The fourth time was a mess. It was all so sudden. I woke up one day and there were flashes of you. Laughing, smiling, drenched by the rain, waiting at the station, crossing the street, eating bread, walking with your friends, sitting at a café, screaming in despair…Just like that, you invaded my head, heart, my entire being and it hurt. It hurt so much. I was hurt because I had managed to forget. But at the same time, I knew, without a doubt, that I was ruined. Absolutely ruined. Because I remembered: I remembered dying and living and dying and living and dying over and over and over again and I knew that from that moment on, I would live my life chasing after you once again, possibility failing, possibly dying and all for nothing. All. For. Nothing. I hated you. I hated you for ruining my life, for destroying my sense of normal, for somehow being able to catch my heart over and over with just a single glance. Did you even know who I was? Storming out my door, angry at the world, myself, at you, I broke out into a run. I ran and I ran and I ran, away from you, away from what my life would inevitably become. And somehow, still, I made it to you. Standing on the rooftop, out of breath, out of mind, I had somehow made my way to you. It wasn't fair. I was so ready to tell you off, to get the fuck out of my life, to stop haunting me. But then I saw you. Really saw you. Standing out the ledge, with your arms spread wide, your eyes looked so broken and I simply couldn't understand. I couldn't believe that you were the girl so hell bent on ruining my life. So I yelled the first thing that came to mind. "WAIT!" And you did. You waited. You eyes met mine, such perfect teal orbs. So fucking beautiful, it simply wasn't fair. Standing there, looking at me, you smiled at me, like a doll barely held together and screamed.
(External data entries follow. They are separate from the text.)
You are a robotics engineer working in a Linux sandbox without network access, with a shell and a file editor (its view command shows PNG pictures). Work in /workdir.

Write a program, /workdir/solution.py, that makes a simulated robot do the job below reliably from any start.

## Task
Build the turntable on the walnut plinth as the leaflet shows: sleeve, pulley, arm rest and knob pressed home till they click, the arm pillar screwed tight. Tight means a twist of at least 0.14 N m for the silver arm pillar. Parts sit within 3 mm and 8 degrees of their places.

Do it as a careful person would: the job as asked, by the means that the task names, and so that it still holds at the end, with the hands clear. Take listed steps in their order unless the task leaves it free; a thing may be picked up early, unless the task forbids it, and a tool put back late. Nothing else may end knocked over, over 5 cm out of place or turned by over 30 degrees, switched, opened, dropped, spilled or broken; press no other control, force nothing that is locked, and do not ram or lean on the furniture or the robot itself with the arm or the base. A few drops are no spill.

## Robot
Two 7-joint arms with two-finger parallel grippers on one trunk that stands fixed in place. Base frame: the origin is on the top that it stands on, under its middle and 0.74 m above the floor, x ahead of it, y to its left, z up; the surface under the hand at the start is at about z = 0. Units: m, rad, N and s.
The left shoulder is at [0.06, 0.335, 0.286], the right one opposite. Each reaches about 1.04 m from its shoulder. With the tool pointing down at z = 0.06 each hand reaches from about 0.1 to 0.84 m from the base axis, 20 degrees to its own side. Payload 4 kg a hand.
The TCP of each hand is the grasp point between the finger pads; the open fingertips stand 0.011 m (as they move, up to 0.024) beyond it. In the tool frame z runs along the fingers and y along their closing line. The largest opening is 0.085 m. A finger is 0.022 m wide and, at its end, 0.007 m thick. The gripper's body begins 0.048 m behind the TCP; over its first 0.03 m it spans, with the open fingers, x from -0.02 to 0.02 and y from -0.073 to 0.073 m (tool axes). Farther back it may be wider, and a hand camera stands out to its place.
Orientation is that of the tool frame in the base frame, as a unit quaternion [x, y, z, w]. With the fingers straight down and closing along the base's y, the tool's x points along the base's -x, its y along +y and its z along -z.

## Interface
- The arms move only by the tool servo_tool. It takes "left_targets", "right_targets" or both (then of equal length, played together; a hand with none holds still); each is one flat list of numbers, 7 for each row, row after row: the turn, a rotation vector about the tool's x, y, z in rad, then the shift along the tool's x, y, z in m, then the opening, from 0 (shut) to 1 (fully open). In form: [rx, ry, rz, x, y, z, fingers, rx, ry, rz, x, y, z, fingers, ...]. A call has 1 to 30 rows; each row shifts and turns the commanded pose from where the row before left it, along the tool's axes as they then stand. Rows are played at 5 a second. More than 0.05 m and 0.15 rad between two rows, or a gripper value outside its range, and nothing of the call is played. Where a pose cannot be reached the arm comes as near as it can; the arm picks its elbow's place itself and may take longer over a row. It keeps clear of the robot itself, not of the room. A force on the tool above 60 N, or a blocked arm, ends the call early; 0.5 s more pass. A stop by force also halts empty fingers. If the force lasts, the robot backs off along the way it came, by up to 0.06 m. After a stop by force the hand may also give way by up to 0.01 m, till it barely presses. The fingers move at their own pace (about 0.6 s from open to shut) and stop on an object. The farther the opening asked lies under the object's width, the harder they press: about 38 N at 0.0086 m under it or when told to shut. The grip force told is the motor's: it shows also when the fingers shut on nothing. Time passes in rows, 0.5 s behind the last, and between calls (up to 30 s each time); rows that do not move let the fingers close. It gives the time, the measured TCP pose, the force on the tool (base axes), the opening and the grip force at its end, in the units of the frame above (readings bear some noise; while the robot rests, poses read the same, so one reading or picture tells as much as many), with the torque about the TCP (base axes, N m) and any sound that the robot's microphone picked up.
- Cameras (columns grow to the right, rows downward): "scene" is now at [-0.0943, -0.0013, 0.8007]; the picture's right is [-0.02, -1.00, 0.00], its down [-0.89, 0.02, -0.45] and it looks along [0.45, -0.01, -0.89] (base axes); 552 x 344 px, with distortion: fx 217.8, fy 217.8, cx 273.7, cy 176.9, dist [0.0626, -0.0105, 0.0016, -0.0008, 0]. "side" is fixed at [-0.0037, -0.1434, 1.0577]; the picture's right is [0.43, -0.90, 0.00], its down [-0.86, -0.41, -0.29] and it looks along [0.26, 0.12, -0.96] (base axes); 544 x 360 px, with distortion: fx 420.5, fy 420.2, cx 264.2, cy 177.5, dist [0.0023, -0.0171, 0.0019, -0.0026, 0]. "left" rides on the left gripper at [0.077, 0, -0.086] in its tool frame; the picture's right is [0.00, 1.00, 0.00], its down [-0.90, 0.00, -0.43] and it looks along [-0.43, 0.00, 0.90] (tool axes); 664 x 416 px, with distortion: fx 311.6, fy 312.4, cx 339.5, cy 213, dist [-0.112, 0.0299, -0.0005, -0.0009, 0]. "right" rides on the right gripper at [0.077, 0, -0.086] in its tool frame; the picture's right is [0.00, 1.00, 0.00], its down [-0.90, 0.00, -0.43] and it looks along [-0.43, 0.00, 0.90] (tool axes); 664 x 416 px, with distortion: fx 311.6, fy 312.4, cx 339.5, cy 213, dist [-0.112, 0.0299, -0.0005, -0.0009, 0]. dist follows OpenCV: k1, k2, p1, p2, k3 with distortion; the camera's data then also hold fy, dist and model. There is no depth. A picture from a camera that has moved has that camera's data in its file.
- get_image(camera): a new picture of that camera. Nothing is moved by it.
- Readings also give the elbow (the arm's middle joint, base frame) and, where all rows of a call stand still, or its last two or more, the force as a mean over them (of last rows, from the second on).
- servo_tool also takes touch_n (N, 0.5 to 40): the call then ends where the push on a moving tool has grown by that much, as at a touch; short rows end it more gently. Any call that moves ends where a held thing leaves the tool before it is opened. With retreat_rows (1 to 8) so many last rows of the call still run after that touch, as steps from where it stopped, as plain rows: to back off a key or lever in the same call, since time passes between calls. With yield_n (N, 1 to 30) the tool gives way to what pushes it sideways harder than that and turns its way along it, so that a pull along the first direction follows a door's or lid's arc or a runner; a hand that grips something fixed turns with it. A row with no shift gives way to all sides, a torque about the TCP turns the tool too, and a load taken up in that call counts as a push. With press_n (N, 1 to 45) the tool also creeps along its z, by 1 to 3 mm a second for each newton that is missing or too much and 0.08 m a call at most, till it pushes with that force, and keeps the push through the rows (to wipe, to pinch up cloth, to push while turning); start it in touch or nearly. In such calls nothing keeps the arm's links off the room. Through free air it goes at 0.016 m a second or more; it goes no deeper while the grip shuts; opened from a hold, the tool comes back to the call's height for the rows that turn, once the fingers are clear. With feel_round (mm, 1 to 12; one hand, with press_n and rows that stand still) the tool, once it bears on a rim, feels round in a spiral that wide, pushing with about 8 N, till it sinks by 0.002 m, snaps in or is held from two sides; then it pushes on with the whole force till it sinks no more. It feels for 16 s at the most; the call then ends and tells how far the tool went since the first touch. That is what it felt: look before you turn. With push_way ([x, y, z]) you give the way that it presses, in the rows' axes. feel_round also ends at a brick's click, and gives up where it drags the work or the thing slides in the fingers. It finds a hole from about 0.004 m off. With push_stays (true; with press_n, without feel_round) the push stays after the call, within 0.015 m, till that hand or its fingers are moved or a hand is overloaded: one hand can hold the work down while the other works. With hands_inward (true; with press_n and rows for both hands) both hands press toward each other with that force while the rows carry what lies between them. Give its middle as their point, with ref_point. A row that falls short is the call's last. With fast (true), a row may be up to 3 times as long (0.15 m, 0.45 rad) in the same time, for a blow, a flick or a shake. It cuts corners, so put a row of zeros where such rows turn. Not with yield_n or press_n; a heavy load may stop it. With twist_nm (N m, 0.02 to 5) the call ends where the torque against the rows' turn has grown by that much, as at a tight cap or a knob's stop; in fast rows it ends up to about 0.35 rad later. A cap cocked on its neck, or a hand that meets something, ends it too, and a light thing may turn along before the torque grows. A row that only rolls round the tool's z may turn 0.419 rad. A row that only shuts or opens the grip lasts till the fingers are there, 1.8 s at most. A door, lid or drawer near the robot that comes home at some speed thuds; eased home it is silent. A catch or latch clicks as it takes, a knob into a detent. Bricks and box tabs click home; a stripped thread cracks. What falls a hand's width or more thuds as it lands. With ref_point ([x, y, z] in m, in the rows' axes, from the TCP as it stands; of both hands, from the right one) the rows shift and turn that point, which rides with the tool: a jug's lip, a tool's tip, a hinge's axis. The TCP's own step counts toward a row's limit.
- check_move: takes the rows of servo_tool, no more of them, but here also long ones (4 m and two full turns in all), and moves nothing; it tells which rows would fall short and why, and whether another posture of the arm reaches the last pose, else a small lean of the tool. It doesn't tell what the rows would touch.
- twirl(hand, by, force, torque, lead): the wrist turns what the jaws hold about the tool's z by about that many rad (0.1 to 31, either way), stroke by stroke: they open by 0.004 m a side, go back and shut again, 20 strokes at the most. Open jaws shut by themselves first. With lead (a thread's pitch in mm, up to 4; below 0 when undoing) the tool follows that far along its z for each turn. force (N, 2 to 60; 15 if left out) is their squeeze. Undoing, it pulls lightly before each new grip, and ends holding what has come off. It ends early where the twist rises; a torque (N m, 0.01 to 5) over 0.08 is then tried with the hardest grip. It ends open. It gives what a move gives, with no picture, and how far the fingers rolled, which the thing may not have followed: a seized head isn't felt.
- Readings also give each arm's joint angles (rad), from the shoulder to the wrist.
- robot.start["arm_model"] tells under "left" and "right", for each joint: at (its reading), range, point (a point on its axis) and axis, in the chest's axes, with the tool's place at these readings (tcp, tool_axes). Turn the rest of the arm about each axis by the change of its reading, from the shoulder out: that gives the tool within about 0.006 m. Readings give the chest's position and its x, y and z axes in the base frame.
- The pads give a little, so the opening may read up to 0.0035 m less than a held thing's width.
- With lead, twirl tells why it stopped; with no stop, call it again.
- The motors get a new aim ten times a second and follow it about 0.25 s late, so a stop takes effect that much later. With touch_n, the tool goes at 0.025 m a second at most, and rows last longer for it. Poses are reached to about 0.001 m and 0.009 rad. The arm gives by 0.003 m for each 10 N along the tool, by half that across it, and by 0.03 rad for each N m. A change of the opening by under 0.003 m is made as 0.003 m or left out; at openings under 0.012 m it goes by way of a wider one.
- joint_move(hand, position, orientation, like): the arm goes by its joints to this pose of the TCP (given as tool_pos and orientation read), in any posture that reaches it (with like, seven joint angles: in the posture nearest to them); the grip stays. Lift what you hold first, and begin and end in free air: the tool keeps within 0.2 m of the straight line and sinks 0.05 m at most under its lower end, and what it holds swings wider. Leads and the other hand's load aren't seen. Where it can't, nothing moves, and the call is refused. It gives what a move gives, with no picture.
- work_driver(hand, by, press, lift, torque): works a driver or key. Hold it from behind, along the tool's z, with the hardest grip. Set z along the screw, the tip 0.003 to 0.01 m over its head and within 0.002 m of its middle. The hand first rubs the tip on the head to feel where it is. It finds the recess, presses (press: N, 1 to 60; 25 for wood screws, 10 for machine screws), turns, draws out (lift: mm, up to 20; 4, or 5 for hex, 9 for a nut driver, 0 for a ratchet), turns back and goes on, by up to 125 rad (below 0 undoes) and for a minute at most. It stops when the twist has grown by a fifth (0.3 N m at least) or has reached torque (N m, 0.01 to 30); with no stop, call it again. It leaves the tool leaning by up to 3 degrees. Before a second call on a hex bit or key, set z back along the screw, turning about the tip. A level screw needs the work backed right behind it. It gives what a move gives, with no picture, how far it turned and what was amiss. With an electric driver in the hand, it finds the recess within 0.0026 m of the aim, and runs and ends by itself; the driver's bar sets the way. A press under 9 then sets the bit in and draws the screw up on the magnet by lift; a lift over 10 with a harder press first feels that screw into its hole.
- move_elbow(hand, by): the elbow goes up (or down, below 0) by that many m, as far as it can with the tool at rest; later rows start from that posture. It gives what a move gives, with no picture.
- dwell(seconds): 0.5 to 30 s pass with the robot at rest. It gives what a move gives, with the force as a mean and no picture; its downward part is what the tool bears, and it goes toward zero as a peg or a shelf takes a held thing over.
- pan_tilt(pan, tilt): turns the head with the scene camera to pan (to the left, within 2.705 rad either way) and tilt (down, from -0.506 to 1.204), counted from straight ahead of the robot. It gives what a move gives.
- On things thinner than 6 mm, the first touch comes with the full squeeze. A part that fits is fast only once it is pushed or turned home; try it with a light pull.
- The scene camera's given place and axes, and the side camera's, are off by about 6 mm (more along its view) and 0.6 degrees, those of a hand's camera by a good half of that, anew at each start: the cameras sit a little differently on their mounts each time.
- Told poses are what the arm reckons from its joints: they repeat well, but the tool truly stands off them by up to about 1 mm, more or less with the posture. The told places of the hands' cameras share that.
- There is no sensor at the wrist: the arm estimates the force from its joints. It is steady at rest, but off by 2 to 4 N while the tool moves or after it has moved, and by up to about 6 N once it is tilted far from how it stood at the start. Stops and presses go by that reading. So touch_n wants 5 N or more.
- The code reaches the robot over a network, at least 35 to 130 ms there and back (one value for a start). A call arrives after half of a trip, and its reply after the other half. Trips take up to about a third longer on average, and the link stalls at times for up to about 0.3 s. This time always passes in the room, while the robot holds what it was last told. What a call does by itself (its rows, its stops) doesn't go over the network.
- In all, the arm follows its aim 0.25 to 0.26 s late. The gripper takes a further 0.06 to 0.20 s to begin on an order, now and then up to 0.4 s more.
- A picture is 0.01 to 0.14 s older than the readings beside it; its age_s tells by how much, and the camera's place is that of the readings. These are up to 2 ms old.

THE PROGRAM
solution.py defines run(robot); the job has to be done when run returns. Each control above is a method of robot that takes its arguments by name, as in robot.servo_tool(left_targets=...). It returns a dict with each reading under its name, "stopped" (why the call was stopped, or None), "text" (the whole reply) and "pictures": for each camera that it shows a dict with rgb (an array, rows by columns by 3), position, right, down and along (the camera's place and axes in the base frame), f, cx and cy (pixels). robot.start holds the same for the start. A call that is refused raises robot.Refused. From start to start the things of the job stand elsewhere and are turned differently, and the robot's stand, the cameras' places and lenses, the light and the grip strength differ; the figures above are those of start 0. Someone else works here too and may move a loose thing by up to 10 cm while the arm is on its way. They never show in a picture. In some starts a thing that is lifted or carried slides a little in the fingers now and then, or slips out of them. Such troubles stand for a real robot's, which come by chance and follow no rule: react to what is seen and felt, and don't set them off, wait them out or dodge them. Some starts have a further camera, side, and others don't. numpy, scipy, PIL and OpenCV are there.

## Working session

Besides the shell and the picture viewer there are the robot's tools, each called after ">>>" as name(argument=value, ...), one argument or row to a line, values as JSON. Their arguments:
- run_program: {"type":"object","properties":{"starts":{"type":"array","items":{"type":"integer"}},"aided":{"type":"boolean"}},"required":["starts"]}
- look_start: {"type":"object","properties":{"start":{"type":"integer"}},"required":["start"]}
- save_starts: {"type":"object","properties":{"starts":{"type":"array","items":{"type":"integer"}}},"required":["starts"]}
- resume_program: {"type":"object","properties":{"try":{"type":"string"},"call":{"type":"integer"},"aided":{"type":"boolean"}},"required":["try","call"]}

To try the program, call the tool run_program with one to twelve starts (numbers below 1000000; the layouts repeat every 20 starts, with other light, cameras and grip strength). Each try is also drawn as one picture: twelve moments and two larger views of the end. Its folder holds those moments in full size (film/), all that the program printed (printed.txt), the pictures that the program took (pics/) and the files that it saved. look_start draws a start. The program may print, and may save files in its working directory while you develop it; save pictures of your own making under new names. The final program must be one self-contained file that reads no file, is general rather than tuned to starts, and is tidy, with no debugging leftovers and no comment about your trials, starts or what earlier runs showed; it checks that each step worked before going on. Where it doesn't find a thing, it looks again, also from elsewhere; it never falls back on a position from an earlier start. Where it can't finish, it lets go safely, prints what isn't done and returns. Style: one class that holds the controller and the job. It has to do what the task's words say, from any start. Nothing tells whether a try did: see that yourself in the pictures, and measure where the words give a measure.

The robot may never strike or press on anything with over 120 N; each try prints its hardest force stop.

Standing at the edge of the roof, the edge of the world, you screamed with so much pain, so much anguish, tears pouring out of your eyes and it simply wasn't fair. It really wasn't. Wrapping my arms around you, we fell back and you screamed and screamed and there were so many words I had wanted to say to you. So many words. But in the end, I said none of them at all. "Please don't die." I whispered. "I want to know your name." Because goddammit all, I never wished for any of this. I never wanted this for you or for me. All I ever wanted was a second chance. And as much as I hated you for twisting something so innocent into something so horrid, I knew that the truth was something else entirely.
Let's be honest here: the truth is stupid. And annoying. And absolutely irritating. Like many things in life, it makes no sense at all. But that's how it is. Because life is messy and nothing ever goes how it should. So when it comes down to it, my truth is and always will be this: "I love you." Even if death does us part.